Die erste Erziehungseinrichtung für Kinder und Jugendliche, die gegen Strafnormen verstoßen hatten, wurde mit dem „Tuichthaus“ 1595 in Amsterdam geschaffen. Rasch folgte der Bau weiterer Zuchthäuser in etlichen norddeutschen Städten (Bremen, Lübeck, Hamburg). Männer, Frauen und Kinder wurden gemeinsam gefangen gehalten, allerdings gab es separierte Gefängnisse für straffällige Söhne wohlhabender Familien.
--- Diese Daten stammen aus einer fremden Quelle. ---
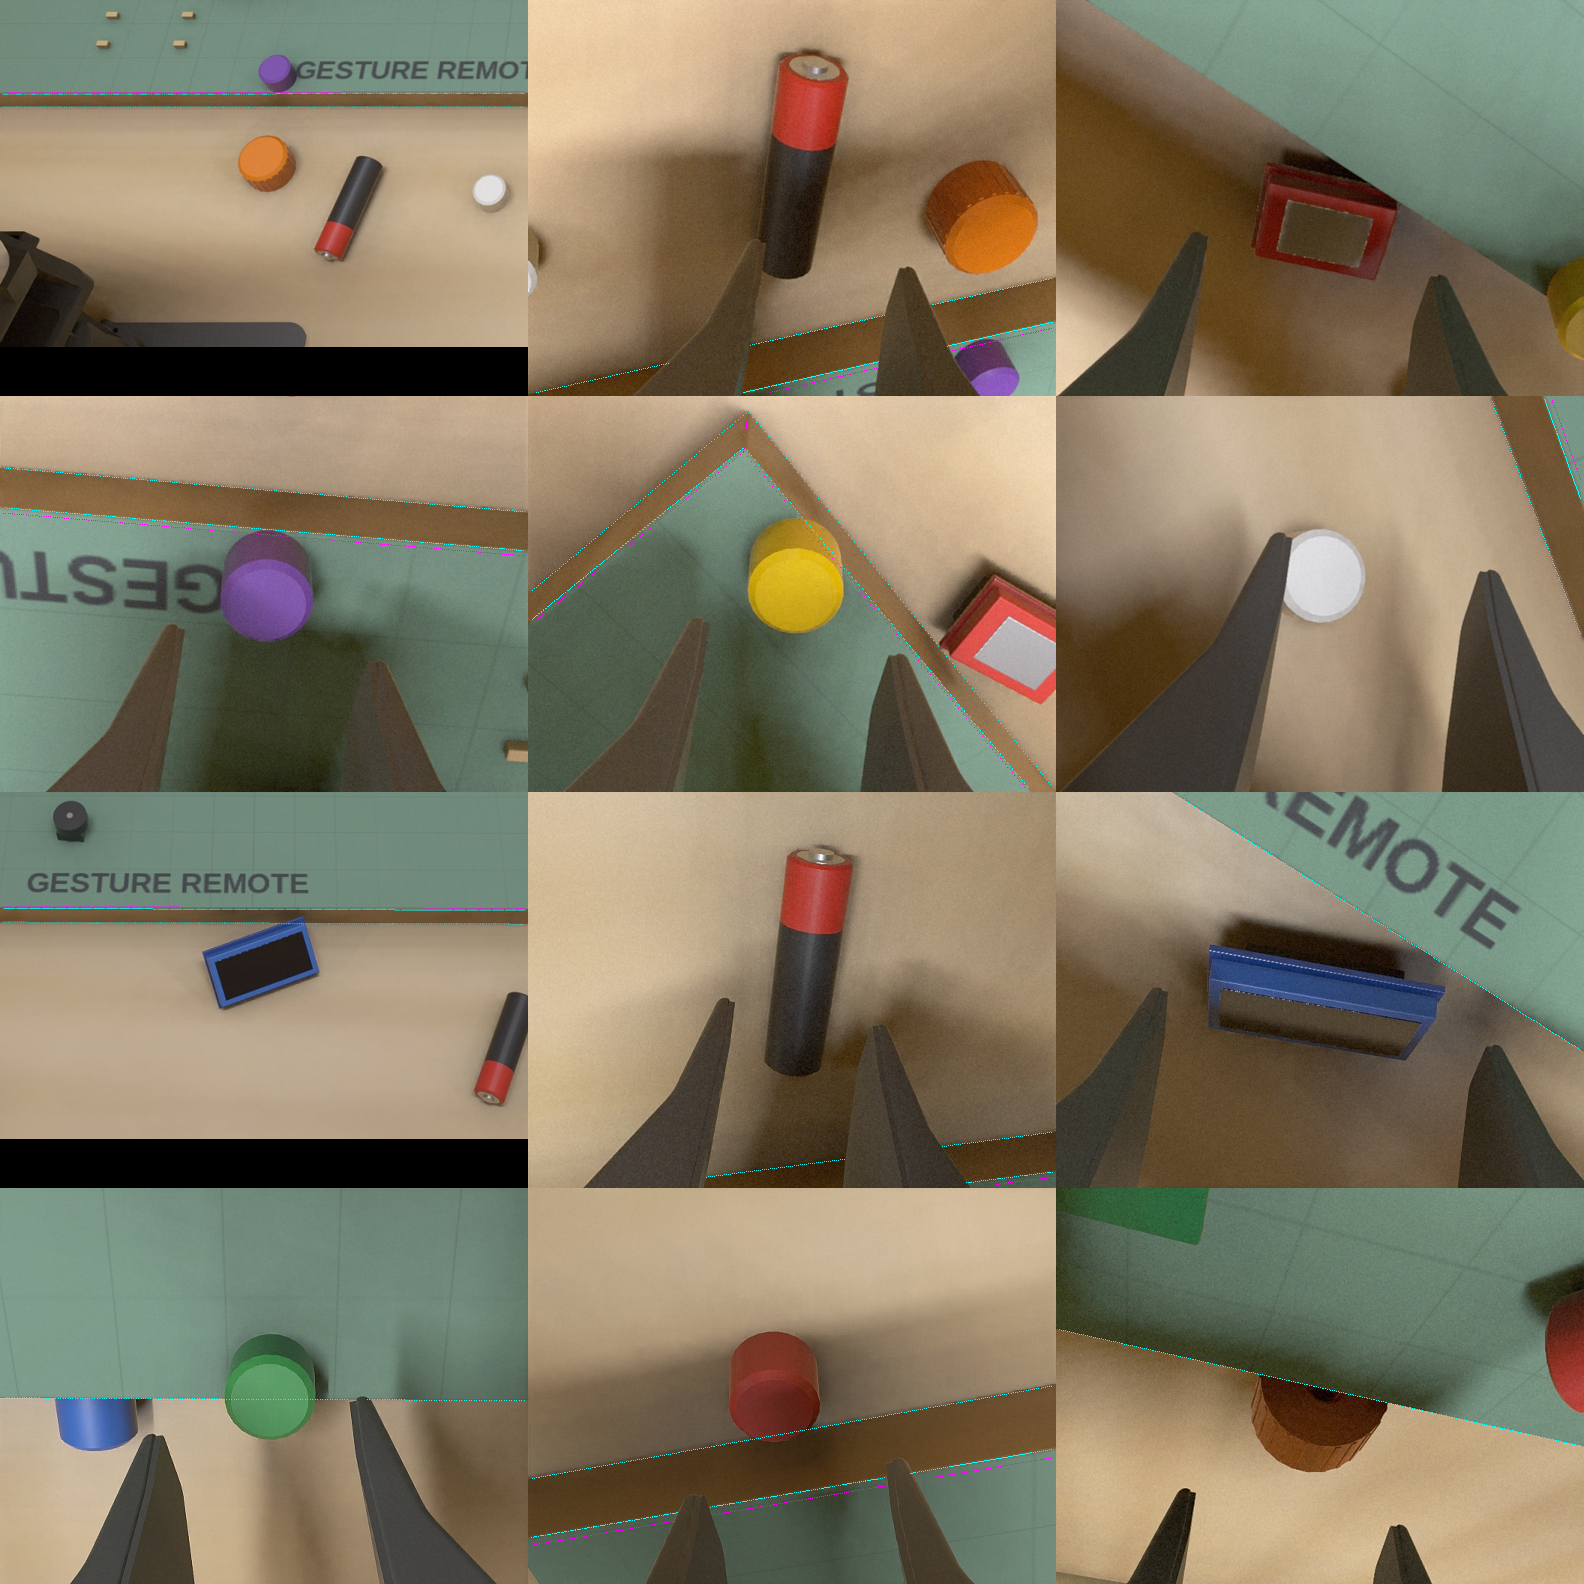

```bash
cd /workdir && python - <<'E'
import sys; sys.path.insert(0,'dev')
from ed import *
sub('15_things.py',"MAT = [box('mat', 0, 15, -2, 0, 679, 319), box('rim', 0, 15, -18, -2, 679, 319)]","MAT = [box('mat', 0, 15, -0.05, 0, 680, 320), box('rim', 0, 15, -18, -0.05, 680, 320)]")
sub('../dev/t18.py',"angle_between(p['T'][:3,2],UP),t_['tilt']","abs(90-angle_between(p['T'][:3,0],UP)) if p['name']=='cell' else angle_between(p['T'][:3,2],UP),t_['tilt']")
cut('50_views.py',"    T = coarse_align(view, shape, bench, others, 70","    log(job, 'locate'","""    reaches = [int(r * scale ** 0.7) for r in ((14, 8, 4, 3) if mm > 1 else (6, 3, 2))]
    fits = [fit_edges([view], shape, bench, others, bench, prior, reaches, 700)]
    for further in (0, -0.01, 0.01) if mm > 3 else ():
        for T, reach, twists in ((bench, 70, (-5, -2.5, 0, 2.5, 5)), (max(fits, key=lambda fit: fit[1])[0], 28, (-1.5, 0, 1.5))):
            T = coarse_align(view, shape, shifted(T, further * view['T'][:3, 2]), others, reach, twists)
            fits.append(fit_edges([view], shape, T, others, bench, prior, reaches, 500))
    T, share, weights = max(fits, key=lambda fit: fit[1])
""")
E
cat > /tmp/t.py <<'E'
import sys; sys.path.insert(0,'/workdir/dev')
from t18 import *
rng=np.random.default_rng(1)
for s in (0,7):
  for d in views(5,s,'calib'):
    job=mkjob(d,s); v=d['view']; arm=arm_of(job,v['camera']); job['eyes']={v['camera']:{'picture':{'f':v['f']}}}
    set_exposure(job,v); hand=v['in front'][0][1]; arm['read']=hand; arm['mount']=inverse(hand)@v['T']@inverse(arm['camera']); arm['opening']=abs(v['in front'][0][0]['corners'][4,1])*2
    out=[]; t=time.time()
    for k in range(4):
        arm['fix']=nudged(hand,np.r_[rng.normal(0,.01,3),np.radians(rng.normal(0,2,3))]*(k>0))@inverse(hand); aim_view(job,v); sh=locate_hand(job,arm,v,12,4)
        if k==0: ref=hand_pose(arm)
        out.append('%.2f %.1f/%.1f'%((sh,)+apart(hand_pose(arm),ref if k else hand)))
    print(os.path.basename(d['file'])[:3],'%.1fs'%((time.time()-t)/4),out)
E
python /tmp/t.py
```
In den Haftanstalten drohten den jungen Delinquenten sehr harte Strafen, in einzelnen Fällen kam es zu Hinrichtungen. Später wurde insbesondere unter dem Einfluss eines religiös-reformatorischen Besserungsgedankens ein Arbeits- und Erziehungsansatz entwickelt und die Haft als eine Zeit für nachholende Sozialisation konzipiert. Ende des 18. Jahrhunderts wurden nach und nach die Körperstrafen (Peitschenhiebe, Folter, Hinrichtung) abgeschafft und das Gefängnis in seiner heutigen Form entwickelt. [Foucault 1976; Hofmann 1967; Myschker 1999]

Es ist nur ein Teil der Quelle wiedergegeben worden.